Wednesday 16 January 2013

Studies show less need for nerve blocks


Studies show less need for nerve blocks

June 10, 2008 -- Numb lips, a bitten cheek, slurred words. For years dentists haven't had much choice about causing such temporary discomforts with a nerve block in patients needing mandibular procedures. But recent research suggests an infiltration will suffice for most restorations.

Infiltrations, which target only the nerves of a specific tooth, work just fine in the maxilla. By contrast, the thick bone in the mandible keeps the anesthetic from getting to its target. So the standard recommendation is to use inferior alveolar nerve block (IANB) for any procedures done on the mandible -- much to the distress of many patients. "The thing that makes the patient fearful is that big injection," says Paul A. Moore, D.M.D., Ph.D., M.P.H., chair of dental anesthesiology at the University of Pittsburgh.

In addition to causing less numbness, using infiltration reduces the risk of adverse events associated with IANB, such as trismus, nonsurgical paresthesia, and hemorrhage in hemophiliacs. It's also simpler to master than some of the other alternatives to IANB, such as intraosseous and intraligamentary injections.
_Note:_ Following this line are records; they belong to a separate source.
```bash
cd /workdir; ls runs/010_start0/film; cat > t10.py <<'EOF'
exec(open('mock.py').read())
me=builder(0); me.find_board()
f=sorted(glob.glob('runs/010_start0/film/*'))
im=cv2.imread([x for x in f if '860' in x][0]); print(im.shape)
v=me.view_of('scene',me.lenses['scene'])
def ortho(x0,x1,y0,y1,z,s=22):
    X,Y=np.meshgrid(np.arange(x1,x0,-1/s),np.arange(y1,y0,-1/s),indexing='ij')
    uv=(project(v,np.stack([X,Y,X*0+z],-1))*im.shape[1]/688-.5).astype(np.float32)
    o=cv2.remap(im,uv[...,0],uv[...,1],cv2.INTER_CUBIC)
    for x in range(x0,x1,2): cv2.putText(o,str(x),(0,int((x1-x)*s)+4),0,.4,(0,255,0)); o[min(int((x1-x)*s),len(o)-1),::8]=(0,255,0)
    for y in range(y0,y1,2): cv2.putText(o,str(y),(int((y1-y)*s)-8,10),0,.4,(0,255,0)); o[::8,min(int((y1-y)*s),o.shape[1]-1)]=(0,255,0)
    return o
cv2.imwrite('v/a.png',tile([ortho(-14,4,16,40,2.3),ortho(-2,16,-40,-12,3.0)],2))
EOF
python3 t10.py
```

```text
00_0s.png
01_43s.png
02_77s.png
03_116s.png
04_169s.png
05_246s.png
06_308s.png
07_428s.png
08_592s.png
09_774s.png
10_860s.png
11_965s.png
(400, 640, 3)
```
The new hope for mandibular infiltrations comes from experiments with articaine, a relatively new local anesthetic that has beaten lidocaine in recent comparative trials. In fact, at the International Association of Dental Research meeting in Toronto in July, Dr. Moore (previously paid as a research consultant for articaine-maker Septodont and other dental supply companies) will present data from a study showing that articaine is more effective than various formulations of lidocaine, prilocaine, mepivacaine, and bupivacaine.

In April 2006, researchers from the University of Newcastle upon Tyne (Journal of Endodontics, April 2006, Vol. 32:4, pp. 296-298) reported some of the first success anesthetizing lower teeth with an articaine infiltration. They were able to numb about 65% of mandibular first molars with articaine, compared to only 39% with lidocaine.

But the study left open the question of how these rates might compare in a matched group of patients getting IANB. Now the same group has reported on such a trial, in the May 2008 Journal of Endodontics (Vol. 34:5, pp. 514-518).

The researchers administered IANB using a solution of 2% lidocaine (1:80,000 epinephrine) to a group of 27 volunteers. Then they zapped the volunteers' first molars with an electronic pulp test. They considered subjects successfully anesthetized if they didn't feel anything at the electrical dose (80 A) on two consecutive tries. Fifteen of the volunteers (55.6%) achieved that level.

Later, the researchers performed another experiment on the same volunteers, giving them an infiltration of 4% articaine (1:100,000 epinephrine). This time 19 (70.4%) were successfully anesthetized. The difference between the success rate with IANB and rate with infiltration was not significant (p = 0.60).